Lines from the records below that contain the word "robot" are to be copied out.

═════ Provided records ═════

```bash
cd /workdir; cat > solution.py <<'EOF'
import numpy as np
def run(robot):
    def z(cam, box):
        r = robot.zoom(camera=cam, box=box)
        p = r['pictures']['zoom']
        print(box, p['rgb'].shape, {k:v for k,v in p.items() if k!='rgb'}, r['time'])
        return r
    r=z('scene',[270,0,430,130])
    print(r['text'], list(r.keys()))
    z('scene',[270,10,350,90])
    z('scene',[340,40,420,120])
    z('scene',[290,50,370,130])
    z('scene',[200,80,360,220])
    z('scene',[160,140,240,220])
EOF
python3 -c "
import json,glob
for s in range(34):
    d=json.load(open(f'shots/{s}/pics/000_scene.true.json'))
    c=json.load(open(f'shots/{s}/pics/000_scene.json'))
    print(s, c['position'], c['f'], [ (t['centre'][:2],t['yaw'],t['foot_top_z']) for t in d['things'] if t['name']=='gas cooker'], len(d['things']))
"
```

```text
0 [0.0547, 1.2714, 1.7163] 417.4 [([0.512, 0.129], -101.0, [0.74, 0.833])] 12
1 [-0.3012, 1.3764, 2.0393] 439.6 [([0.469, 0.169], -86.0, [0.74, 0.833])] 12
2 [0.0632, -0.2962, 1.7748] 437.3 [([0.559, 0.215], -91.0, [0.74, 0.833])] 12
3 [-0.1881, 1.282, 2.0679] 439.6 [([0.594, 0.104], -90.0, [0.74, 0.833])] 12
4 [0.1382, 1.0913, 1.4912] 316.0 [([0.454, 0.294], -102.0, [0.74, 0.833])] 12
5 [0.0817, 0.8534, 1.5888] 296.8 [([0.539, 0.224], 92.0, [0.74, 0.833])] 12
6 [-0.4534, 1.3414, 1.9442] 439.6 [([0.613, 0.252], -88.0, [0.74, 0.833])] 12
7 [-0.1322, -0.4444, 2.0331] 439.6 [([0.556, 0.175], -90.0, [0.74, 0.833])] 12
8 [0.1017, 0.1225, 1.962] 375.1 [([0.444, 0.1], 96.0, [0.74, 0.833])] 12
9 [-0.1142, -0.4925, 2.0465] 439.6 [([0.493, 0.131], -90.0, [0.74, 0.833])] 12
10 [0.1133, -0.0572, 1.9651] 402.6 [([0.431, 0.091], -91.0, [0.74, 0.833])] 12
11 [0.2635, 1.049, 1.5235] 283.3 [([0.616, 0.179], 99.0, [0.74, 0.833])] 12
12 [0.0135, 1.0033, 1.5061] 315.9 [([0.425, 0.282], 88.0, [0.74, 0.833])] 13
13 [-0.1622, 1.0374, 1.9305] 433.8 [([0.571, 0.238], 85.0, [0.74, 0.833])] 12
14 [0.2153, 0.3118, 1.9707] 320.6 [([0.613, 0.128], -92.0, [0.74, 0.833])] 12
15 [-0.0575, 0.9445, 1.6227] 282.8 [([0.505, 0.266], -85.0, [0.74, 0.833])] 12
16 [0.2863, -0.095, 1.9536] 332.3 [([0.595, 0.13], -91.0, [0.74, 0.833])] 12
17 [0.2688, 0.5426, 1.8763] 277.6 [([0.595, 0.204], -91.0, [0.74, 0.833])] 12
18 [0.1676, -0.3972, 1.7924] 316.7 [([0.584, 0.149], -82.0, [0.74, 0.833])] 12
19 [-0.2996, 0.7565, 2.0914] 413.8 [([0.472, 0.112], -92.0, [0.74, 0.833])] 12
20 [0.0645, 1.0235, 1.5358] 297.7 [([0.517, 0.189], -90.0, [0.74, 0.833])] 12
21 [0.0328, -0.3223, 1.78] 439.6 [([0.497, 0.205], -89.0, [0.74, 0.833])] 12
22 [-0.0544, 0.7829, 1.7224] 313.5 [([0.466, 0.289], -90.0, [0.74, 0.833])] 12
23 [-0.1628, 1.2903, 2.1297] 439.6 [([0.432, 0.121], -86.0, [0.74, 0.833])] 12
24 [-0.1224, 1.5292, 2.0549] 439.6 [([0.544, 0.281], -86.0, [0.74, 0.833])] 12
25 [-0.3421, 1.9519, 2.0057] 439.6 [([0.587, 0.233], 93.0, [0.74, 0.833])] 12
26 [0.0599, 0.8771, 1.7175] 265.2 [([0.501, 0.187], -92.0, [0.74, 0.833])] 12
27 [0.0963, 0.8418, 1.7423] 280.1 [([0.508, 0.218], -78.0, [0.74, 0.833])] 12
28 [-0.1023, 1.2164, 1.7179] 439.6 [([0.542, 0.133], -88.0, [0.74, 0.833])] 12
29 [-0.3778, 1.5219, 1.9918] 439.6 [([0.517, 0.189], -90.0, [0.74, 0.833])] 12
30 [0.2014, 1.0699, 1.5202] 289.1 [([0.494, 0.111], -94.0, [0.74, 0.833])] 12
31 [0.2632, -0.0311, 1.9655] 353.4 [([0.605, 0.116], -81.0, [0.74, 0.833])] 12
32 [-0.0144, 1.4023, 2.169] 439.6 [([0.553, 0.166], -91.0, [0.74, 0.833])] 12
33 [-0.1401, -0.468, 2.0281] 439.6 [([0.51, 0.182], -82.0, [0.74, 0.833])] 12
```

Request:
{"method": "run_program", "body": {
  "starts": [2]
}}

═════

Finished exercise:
def run(robot):
        r = robot.zoom(camera=cam, box=box)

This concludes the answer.